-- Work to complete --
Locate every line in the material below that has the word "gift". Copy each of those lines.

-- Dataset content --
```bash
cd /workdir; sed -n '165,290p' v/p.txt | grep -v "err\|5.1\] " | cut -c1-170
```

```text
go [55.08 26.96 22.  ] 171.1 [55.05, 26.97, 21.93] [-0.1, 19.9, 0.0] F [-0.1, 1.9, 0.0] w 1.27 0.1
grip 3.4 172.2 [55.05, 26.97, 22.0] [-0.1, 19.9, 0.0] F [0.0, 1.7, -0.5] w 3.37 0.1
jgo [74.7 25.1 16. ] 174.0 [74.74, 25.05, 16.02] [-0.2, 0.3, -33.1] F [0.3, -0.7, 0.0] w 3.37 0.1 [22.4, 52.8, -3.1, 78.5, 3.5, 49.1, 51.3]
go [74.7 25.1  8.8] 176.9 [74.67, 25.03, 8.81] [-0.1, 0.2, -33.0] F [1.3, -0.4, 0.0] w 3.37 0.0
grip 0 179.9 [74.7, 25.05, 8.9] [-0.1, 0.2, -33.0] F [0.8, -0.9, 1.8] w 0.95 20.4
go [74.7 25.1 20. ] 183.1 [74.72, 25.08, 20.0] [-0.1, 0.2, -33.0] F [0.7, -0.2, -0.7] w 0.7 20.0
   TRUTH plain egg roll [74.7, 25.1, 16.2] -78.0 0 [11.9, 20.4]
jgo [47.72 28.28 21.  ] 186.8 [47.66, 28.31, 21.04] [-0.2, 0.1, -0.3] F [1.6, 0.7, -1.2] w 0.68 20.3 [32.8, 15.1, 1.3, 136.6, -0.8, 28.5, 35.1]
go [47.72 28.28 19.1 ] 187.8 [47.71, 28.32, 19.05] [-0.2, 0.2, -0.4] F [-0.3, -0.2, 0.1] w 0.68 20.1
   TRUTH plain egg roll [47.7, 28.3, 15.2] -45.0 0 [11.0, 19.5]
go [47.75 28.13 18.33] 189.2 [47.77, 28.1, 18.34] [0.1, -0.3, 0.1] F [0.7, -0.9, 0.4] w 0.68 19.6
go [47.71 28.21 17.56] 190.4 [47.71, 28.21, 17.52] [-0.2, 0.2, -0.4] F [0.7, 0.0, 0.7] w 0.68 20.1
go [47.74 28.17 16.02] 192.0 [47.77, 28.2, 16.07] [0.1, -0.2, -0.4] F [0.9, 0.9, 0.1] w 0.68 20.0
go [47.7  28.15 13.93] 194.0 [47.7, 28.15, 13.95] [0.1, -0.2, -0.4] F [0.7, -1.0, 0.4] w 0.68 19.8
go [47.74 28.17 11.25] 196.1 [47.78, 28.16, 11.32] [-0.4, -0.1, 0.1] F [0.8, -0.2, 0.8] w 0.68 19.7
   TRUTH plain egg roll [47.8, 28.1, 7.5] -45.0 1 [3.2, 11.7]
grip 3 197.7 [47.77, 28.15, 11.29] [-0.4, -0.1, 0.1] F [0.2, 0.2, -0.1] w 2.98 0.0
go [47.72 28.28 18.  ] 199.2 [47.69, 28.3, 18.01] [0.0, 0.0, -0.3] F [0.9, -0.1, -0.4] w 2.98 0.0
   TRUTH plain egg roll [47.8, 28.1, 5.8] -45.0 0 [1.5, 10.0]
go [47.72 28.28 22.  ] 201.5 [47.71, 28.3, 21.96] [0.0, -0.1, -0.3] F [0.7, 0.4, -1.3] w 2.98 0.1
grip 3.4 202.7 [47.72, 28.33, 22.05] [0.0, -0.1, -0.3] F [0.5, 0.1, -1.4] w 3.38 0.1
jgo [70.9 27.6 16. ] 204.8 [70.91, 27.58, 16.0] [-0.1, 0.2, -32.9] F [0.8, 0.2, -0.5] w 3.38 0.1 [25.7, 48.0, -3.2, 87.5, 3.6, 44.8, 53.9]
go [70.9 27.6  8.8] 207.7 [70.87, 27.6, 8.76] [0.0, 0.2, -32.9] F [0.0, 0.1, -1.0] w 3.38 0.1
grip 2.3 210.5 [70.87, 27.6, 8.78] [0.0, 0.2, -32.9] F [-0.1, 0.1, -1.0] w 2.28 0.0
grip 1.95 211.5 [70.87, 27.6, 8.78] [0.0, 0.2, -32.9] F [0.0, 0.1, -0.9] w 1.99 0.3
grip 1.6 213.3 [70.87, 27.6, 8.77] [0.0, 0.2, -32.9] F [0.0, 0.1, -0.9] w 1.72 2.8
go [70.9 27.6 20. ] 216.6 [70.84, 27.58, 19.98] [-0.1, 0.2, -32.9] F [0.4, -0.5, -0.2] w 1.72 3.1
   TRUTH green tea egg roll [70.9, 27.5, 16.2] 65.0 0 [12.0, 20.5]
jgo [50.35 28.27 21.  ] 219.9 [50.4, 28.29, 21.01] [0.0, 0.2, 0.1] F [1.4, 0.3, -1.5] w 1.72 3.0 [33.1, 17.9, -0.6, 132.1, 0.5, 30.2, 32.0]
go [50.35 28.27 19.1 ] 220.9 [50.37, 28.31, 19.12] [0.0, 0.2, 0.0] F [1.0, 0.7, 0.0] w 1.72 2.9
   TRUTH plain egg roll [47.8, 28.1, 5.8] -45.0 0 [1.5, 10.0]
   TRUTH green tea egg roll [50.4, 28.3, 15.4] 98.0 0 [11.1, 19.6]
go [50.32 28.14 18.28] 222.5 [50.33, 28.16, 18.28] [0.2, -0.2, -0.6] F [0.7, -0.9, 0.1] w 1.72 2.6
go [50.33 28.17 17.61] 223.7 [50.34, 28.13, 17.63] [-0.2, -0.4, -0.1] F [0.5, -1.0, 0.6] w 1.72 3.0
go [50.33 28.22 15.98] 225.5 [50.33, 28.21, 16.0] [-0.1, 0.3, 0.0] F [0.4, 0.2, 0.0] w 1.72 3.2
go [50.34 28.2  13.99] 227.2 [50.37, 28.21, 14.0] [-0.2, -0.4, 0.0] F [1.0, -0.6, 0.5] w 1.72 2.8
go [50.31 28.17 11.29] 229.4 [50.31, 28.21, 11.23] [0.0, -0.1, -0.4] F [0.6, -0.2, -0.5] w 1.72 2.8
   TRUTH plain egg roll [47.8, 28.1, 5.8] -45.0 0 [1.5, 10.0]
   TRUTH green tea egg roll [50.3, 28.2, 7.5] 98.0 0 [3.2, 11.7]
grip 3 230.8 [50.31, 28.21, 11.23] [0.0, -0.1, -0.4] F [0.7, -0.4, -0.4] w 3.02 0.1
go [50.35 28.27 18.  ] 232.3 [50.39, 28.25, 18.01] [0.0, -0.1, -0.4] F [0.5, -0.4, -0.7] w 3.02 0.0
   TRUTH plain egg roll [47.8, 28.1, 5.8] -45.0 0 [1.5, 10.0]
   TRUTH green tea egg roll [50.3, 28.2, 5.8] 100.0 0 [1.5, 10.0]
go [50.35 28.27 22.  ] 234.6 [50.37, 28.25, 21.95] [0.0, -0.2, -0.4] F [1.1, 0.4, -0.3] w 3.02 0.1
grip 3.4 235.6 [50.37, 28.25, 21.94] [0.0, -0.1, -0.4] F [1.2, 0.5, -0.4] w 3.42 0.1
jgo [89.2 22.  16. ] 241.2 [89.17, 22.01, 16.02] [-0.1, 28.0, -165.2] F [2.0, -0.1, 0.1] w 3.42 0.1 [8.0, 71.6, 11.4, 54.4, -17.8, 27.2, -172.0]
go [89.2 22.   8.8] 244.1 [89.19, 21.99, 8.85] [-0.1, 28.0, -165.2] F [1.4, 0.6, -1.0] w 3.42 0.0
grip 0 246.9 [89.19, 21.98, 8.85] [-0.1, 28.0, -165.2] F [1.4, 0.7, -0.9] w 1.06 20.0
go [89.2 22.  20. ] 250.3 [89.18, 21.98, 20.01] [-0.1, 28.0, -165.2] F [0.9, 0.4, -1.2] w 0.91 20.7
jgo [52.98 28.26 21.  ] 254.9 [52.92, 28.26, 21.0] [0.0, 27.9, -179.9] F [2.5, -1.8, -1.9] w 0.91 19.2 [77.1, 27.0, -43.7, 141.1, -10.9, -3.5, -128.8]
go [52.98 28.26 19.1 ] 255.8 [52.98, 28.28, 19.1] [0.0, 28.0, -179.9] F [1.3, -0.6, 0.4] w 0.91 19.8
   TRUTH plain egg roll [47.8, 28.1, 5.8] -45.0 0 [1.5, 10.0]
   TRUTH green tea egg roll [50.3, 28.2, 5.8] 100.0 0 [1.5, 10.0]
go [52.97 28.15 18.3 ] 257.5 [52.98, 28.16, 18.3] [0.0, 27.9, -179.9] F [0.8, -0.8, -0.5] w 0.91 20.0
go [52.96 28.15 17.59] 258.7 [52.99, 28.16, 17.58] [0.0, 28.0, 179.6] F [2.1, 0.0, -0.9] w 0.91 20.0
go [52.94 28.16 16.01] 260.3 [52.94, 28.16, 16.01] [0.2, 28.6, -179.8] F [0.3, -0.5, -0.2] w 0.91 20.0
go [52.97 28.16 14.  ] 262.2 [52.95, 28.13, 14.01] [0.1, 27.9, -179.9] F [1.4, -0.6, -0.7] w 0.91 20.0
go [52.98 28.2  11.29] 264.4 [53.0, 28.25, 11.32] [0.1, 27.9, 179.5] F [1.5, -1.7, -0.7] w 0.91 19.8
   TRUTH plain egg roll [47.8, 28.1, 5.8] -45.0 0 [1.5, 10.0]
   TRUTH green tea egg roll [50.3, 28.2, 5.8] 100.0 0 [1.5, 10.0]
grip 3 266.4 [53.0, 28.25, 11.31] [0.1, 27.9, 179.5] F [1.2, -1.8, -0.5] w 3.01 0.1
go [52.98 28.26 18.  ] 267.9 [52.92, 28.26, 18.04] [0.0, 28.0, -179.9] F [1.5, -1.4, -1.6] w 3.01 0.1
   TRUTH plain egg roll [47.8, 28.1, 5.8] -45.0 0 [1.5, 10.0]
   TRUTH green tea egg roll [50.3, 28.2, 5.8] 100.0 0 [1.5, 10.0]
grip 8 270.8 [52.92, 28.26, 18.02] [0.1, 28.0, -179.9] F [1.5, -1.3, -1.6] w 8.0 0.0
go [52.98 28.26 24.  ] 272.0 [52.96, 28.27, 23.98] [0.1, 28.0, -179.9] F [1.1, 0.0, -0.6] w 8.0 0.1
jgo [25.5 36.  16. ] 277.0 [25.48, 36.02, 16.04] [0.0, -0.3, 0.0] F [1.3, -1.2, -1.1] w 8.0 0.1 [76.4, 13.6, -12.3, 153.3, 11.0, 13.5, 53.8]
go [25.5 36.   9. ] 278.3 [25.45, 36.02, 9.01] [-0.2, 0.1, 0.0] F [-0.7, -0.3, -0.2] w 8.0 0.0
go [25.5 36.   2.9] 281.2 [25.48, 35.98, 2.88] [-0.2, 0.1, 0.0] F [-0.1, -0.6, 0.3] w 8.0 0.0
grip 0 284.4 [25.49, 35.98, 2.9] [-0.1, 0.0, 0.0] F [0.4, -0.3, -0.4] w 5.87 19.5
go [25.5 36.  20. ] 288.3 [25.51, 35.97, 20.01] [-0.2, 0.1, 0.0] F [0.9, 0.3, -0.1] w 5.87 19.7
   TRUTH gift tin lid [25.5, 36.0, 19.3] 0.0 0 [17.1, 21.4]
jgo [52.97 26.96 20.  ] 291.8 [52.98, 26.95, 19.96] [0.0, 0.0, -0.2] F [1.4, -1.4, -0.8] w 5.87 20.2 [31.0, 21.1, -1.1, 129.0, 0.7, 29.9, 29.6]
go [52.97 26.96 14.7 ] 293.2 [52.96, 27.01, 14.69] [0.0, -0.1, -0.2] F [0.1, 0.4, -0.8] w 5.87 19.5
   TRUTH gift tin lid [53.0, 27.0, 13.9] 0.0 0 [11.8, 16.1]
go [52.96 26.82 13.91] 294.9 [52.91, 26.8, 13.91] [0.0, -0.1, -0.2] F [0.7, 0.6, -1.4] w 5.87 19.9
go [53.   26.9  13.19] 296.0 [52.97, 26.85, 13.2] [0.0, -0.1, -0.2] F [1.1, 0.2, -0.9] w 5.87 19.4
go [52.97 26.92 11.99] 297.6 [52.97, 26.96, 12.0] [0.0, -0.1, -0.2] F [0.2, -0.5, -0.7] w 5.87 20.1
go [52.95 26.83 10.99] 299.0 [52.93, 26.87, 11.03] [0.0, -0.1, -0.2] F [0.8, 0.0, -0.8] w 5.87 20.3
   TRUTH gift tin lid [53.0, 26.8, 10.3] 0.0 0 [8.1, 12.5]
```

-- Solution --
   TRUTH gift tin lid [25.5, 36.0, 19.3] 0.0 0 [17.1, 21.4]
   TRUTH gift tin lid [53.0, 27.0, 13.9] 0.0 0 [11.8, 16.1]
   TRUTH gift tin lid [53.0, 26.8, 10.3] 0.0 0 [8.1, 12.5]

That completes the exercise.